Sequences spanning the leader-repeat junction mediate CRISPR adaptation to phage in Streptococcus thermophilus.

CRISPR-Cas systems are RNA-based immune systems that protect prokaryotes from invaders such as phages and plasmids. In adaptation, the initial phase of the immune response, short foreign DNA fragments are captured and integrated into host CRISPR loci to provide heritable defense against encountered foreign nucleic acids. Each CRISPR contains a ∼100-500 bp leader element that typically includes a transcription promoter, followed by an array of captured ∼35 bp sequences (spacers) sandwiched between copies of an identical ∼35 bp direct repeat sequence.
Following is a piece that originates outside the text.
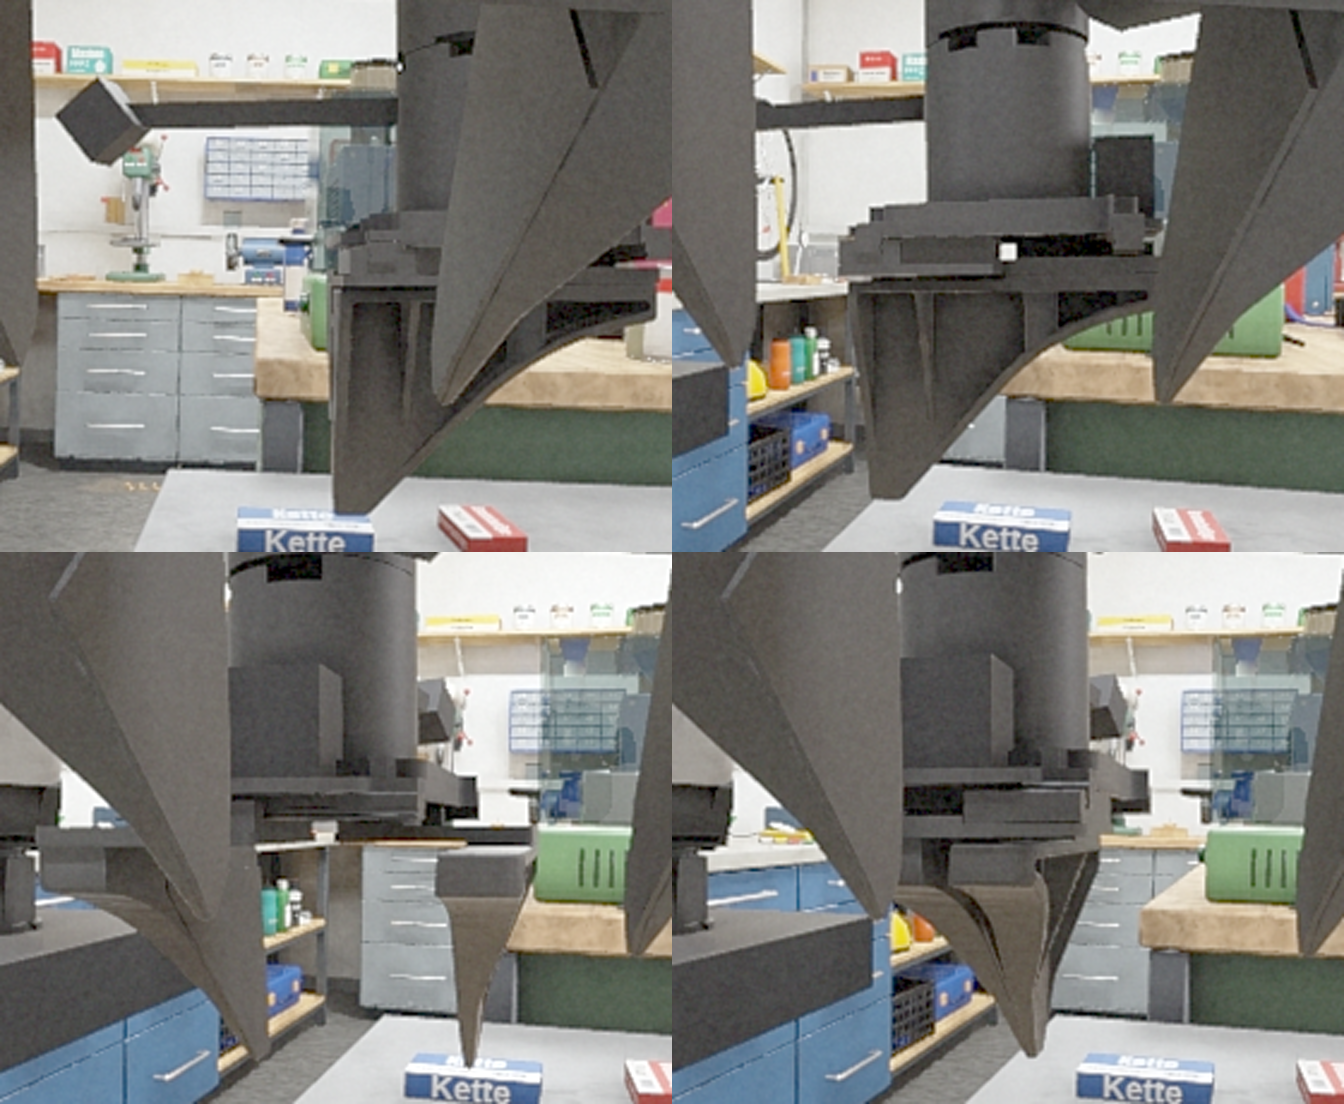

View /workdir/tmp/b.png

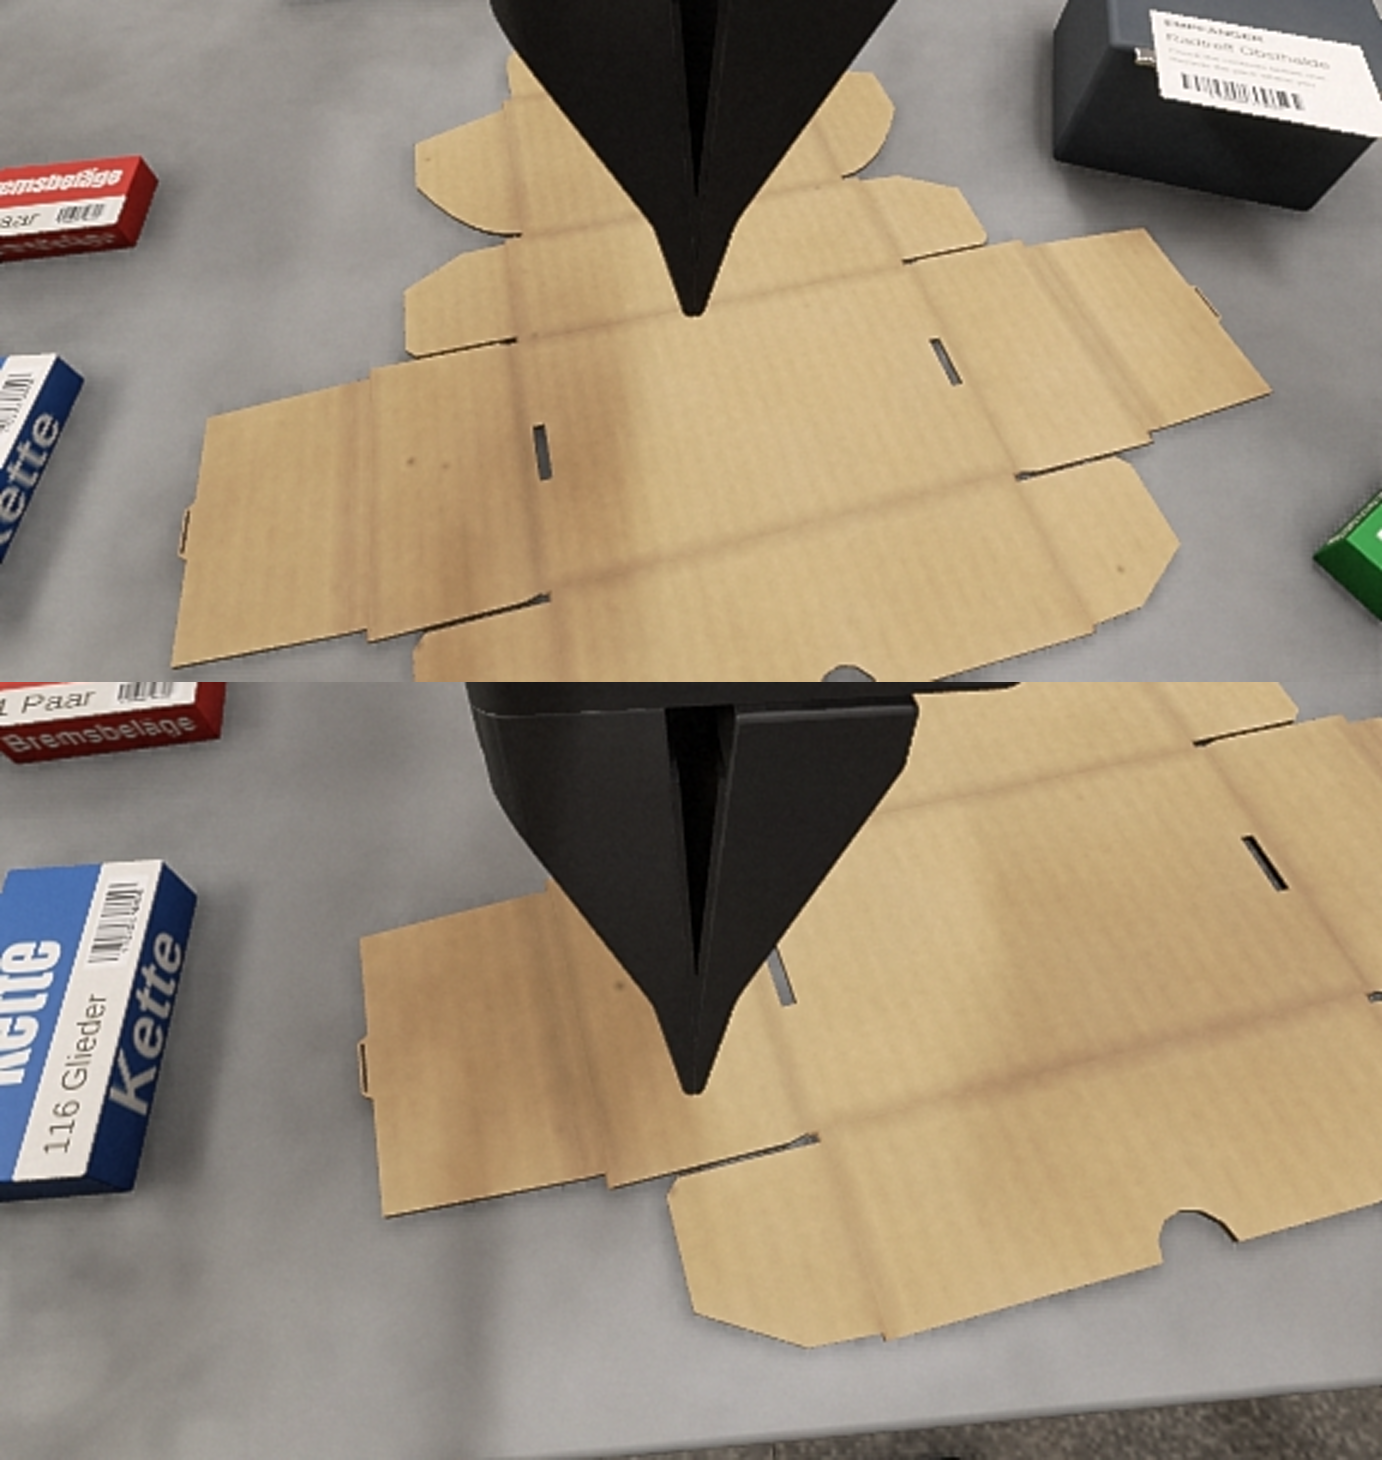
New spacers are added immediately downstream of the leader. Here, we have analyzed adaptation to phage infection in Streptococcus thermophilus at the CRISPR1 locus to identify cis-acting elements essential for the process. We show that the leader and a single repeat of the CRISPR locus are sufficient for adaptation in this system. Moreover, we identified a leader sequence element capable of stimulating adaptation at a dormant repeat. We found that sequences within 10 bp of the site of integration, in both the leader and repeat of the CRISPR, are required for the process. Our results indicate that information at the CRISPR leader-repeat junction is critical for adaptation in this Type II-A system and likely other CRISPR-Cas systems.